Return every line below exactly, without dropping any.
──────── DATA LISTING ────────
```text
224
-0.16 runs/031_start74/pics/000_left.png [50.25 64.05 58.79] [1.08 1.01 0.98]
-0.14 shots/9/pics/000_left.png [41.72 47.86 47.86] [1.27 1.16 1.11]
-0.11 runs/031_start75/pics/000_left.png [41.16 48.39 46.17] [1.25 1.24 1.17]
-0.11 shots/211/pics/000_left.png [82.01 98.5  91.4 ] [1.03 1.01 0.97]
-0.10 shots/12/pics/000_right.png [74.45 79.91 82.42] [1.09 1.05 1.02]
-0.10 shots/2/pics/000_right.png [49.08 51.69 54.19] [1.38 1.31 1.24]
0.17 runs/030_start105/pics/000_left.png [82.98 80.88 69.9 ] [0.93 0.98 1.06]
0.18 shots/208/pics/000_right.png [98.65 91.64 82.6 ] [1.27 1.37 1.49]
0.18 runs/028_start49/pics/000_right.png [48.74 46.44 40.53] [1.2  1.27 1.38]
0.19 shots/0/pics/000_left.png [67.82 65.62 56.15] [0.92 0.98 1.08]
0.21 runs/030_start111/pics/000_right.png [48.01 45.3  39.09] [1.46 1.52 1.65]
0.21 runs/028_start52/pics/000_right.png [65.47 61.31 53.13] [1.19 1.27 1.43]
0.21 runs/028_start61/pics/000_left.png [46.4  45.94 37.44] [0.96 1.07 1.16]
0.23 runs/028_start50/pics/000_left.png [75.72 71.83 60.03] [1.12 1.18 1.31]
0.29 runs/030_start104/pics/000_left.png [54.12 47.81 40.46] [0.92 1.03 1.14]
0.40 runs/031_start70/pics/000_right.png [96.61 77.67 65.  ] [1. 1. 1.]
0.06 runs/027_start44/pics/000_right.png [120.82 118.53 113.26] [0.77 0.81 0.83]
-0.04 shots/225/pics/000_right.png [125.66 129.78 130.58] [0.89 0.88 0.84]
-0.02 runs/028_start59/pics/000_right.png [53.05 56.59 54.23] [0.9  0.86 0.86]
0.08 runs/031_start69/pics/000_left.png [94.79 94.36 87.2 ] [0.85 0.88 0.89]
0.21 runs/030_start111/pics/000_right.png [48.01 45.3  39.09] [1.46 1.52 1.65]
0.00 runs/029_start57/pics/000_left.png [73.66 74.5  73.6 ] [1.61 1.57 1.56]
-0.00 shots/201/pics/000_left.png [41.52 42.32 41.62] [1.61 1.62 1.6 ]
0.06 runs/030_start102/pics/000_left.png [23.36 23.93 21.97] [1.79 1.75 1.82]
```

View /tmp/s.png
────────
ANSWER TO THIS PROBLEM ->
```text
224
-0.16 runs/031_start74/pics/000_left.png [50.25 64.05 58.79] [1.08 1.01 0.98]
-0.14 shots/9/pics/000_left.png [41.72 47.86 47.86] [1.27 1.16 1.11]
-0.11 runs/031_start75/pics/000_left.png [41.16 48.39 46.17] [1.25 1.24 1.17]
-0.11 shots/211/pics/000_left.png [82.01 98.5  91.4 ] [1.03 1.01 0.97]
-0.10 shots/12/pics/000_right.png [74.45 79.91 82.42] [1.09 1.05 1.02]
-0.10 shots/2/pics/000_right.png [49.08 51.69 54.19] [1.38 1.31 1.24]
0.17 runs/030_start105/pics/000_left.png [82.98 80.88 69.9 ] [0.93 0.98 1.06]
0.18 shots/208/pics/000_right.png [98.65 91.64 82.6 ] [1.27 1.37 1.49]
0.18 runs/028_start49/pics/000_right.png [48.74 46.44 40.53] [1.2  1.27 1.38]
0.19 shots/0/pics/000_left.png [67.82 65.62 56.15] [0.92 0.98 1.08]
0.21 runs/030_start111/pics/000_right.png [48.01 45.3  39.09] [1.46 1.52 1.65]
0.21 runs/028_start52/pics/000_right.png [65.47 61.31 53.13] [1.19 1.27 1.43]
0.21 runs/028_start61/pics/000_left.png [46.4  45.94 37.44] [0.96 1.07 1.16]
0.23 runs/028_start50/pics/000_left.png [75.72 71.83 60.03] [1.12 1.18 1.31]
0.29 runs/030_start104/pics/000_left.png [54.12 47.81 40.46] [0.92 1.03 1.14]
0.40 runs/031_start70/pics/000_right.png [96.61 77.67 65.  ] [1. 1. 1.]
0.06 runs/027_start44/pics/000_right.png [120.82 118.53 113.26] [0.77 0.81 0.83]
-0.04 shots/225/pics/000_right.png [125.66 129.78 130.58] [0.89 0.88 0.84]
-0.02 runs/028_start59/pics/000_right.png [53.05 56.59 54.23] [0.9  0.86 0.86]
0.08 runs/031_start69/pics/000_left.png [94.79 94.36 87.2 ] [0.85 0.88 0.89]
0.21 runs/030_start111/pics/000_right.png [48.01 45.3  39.09] [1.46 1.52 1.65]
0.00 runs/029_start57/pics/000_left.png [73.66 74.5  73.6 ] [1.61 1.57 1.56]
-0.00 shots/201/pics/000_left.png [41.52 42.32 41.62] [1.61 1.62 1.6 ]
0.06 runs/030_start102/pics/000_left.png [23.36 23.93 21.97] [1.79 1.75 1.82]
```

View /tmp/s.png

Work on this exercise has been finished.